Although I liked the way it turned out (as did the professor who taught the class), I never went on to seek formal publication for it, though I did share it online in a PDF that I cobbled together from some of my stories and essays under the title Mindful of Horror — which, as I have just now noticed, I publicly posted 20 years ago this very month. Around the same time (two decades ago), it also appeared ever so briefly at the now long-defunct website Imaginary Worlds.
With today’s post here at Living into the Dark, I’m bringing this paper to a wider audience for the first time. Those who have read either my Dark Awakenings or What the Daemon Said might find this present offering to be especially interesting, as my essay/paper on Romero’s Living Dead films that appears in those two books is actually a kind of evolutionary descendant of this one. In fact, the Romero paper’s basic argument, and even some of its paragraphs, came directly from this earlier work. There’s also the fact that at one point in the Romero paper, I actually mention this one.
As I was reading back through “Awakening from the Nightmare” to prepare it for publication here (by tuning up the prose and updating the footnotes to reflect the current edition of Chicago Style), I noticed that I still find its central claim to be pretty compelling, if a bit fanciful. And of course the basic subject matter continues to be of deep personal interest, and on more than just an academic level. I hope that you, too, might find something of value in it.
Because of its length, I have divided it into two separate posts. Click here for Part 2.
Awakening from the Nightmare:
The Horror Film as a Tool for Transcendence
The universe is nothing else but God: what else is new? There is no need to leave the physical world behind. It’s like watching a movie: the images come and go; the screen remains. But if you just want to see a blank screen, why be there at all? Pass the popcorn, please.
— Stephen Mitchell
The way into the nightmare is the way out.
— Thomas Ligotti, “Severini”
Introduction
The year 1917 saw the publication of the book Das Heilige, a title commonly translated into English as The Idea of the Holy, by the German theologian Rudolf Otto. This book went on to have an enormous influence on such diverse fields as theology, philosophy, psychology, literary theory, and film theory. Today most students of these subjects are familiar with at least the rudiments of Otto’s argument.

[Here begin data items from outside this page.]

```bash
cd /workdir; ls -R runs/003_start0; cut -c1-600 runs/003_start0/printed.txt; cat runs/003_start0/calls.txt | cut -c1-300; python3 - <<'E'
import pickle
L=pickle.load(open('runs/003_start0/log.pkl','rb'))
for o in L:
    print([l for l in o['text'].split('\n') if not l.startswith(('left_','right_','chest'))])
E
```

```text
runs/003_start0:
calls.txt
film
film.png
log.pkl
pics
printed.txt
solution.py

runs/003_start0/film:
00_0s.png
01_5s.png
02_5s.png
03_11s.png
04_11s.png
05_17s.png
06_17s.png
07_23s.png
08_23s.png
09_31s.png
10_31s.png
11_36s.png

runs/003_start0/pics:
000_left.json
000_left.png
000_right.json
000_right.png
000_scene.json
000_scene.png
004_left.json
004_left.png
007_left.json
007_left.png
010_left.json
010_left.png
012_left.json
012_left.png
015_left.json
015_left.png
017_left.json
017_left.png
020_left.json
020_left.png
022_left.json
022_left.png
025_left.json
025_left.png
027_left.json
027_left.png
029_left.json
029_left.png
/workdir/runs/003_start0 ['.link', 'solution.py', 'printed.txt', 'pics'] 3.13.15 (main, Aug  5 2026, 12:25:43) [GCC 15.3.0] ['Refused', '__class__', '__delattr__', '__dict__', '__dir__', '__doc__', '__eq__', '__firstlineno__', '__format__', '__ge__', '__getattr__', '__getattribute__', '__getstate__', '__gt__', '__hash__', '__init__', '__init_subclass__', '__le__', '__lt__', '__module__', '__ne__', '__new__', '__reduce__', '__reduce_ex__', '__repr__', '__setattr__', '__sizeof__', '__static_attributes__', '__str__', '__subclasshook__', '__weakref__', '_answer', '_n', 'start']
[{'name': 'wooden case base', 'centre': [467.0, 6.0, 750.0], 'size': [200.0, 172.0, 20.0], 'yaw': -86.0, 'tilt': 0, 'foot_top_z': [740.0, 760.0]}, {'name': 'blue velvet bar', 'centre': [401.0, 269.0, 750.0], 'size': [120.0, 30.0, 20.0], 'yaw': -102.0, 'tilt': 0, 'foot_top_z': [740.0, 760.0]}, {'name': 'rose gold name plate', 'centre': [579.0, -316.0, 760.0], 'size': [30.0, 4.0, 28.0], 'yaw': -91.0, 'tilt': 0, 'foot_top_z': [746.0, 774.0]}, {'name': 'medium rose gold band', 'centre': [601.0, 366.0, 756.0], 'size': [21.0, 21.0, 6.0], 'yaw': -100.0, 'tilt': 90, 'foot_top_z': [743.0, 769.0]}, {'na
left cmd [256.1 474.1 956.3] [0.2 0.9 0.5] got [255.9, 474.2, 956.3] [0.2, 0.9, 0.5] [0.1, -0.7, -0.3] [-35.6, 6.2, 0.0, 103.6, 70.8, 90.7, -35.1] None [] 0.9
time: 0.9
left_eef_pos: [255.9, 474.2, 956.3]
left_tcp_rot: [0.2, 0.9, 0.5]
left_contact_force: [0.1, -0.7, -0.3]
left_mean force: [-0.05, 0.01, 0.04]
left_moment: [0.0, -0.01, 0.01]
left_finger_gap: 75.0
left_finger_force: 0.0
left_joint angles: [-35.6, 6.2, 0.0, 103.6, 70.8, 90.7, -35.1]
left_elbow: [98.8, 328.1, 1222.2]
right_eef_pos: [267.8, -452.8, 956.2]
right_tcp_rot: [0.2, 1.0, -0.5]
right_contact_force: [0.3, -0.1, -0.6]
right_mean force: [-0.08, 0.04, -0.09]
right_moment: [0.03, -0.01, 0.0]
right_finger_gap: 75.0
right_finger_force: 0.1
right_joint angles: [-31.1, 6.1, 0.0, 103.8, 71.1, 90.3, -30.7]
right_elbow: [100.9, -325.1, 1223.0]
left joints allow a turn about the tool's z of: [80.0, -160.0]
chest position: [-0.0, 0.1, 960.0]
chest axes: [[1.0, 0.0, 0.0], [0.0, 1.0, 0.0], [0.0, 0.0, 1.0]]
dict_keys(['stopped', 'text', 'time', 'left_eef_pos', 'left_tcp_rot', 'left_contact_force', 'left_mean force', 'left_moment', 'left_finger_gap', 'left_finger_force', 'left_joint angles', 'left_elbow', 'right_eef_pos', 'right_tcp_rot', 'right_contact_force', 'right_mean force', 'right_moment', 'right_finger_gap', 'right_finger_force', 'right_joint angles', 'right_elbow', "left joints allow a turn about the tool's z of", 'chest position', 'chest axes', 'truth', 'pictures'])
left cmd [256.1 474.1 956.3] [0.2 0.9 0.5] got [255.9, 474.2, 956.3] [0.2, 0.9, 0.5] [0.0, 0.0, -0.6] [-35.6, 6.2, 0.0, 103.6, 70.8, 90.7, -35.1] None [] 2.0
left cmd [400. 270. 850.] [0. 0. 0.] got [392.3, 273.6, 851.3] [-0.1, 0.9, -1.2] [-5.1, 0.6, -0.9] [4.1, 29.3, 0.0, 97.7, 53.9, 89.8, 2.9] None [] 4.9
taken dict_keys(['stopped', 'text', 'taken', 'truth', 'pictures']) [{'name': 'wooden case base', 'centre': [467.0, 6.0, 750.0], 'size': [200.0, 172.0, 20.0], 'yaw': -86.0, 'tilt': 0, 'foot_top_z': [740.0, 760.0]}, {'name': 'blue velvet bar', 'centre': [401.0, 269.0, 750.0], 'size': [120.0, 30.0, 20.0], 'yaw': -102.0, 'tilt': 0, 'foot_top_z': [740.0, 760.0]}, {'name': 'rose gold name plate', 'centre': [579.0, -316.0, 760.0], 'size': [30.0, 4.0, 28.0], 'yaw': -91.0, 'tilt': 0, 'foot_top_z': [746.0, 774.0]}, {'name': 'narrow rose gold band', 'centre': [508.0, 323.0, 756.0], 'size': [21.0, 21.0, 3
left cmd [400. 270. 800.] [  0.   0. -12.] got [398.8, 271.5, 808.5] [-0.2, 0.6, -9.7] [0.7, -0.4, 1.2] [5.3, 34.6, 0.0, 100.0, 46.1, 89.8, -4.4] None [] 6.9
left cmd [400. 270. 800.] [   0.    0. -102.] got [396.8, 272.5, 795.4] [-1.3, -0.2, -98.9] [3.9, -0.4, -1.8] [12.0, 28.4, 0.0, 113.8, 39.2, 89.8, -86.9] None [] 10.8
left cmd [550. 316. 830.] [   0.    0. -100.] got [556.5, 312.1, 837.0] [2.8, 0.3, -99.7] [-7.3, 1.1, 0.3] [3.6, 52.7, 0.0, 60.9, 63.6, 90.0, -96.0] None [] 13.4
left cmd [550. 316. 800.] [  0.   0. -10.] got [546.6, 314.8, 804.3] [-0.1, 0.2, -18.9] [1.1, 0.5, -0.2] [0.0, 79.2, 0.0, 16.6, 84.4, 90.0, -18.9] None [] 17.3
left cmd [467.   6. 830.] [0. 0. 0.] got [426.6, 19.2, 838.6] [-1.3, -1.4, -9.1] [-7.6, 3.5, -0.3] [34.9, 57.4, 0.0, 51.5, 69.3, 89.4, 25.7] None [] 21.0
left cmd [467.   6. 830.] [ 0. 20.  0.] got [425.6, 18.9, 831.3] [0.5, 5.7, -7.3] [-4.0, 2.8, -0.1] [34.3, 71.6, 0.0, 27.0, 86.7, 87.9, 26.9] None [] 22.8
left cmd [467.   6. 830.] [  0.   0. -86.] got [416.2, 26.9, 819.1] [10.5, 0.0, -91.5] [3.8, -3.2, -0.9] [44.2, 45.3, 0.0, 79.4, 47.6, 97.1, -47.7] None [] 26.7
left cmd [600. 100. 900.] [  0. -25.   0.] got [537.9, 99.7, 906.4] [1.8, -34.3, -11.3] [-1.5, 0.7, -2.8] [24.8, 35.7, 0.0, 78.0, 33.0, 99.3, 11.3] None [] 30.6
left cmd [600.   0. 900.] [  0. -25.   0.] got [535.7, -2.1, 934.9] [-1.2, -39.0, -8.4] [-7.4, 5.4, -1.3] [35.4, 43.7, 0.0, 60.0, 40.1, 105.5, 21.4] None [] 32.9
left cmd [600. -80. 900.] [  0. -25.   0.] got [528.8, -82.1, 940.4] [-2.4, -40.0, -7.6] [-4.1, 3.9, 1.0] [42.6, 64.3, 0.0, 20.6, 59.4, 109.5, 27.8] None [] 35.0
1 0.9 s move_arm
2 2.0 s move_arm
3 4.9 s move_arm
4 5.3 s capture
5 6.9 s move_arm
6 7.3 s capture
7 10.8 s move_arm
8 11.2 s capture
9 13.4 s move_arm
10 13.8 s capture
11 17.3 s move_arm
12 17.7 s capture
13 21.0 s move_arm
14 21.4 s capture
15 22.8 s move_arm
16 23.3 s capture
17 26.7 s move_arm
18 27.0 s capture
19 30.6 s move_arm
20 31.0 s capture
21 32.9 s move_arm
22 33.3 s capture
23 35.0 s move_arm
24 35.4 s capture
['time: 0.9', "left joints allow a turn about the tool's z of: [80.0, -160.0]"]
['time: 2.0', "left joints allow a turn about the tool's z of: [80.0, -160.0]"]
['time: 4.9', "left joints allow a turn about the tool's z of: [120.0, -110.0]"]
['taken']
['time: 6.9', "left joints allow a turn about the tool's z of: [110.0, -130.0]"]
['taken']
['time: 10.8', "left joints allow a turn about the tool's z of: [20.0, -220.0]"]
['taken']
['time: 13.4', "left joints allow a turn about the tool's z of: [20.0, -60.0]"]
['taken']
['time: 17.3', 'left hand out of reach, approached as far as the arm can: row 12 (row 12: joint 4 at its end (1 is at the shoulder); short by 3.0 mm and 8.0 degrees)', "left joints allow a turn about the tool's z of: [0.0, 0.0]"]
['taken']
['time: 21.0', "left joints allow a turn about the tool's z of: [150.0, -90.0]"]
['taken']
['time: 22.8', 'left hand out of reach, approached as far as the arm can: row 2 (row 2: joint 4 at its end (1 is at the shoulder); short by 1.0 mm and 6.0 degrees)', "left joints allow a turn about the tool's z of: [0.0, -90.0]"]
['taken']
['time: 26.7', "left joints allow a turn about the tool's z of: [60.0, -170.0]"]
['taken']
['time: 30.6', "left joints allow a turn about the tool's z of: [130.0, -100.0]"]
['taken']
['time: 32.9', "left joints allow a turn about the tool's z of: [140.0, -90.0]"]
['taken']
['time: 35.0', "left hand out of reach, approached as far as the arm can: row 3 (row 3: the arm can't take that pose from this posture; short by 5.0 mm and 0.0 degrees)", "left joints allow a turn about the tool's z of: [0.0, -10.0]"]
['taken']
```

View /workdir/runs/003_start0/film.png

His thesis was that the core of religion is found in the experience of the “numinous,” a term he coined to refer to “the non-rational factor in the idea of the divine.” The earliest rudimentary religious experiences of the human race, he said, were not pleasant glimpses of divine love and light, but were instead shudders of dread at the terrors of a mysterious and unknown universe. “Religious dread,” as he called it, is “the feeling of ‘something uncanny,’ ‘eerie,’ or ‘weird,’” that, “emerging in the mind of primeval man, forms the starting-point for the entire religious development of history.”1 This idea has proved to be seminal. S. S. Prawer writes, “Otto’s contention . . . that the numinous is an essential constituent of all religious experience has rightly been challenged . . . but no one, I think, will sever again the connection he has made between the numinous and the uncanny.”2
While I will not pursue precisely this theme in what follows, the connection Otto established between religious experience and dread forms the starting point of the current investigation. In this paper, I will take Otto’s thesis for granted, and will attempt to push the argument even further by positing a connection between religious experience and outright horror. Specifically, I will argue for the ability of horror films to induce an experience of religious transcendence in their viewers. This ability is tied inseparably to two distinct trends that have become prominent in the contemporary horror film: the liberal use of explicit gore and a penchant for overt reflexivity. The argument will proceed by examining the ways in which these trends act in tandem to increase the viewer’s sense of self-awareness, resulting in an experience of transcendence. Because I employ a specific understanding of the meaning and significance of the terms “self-awareness” and “transcendence,” I will devote space to considering these issues. It will also be necessary, here at the outset, to devote some space to a general consideration of the religious uses of film, especially within the horror genre.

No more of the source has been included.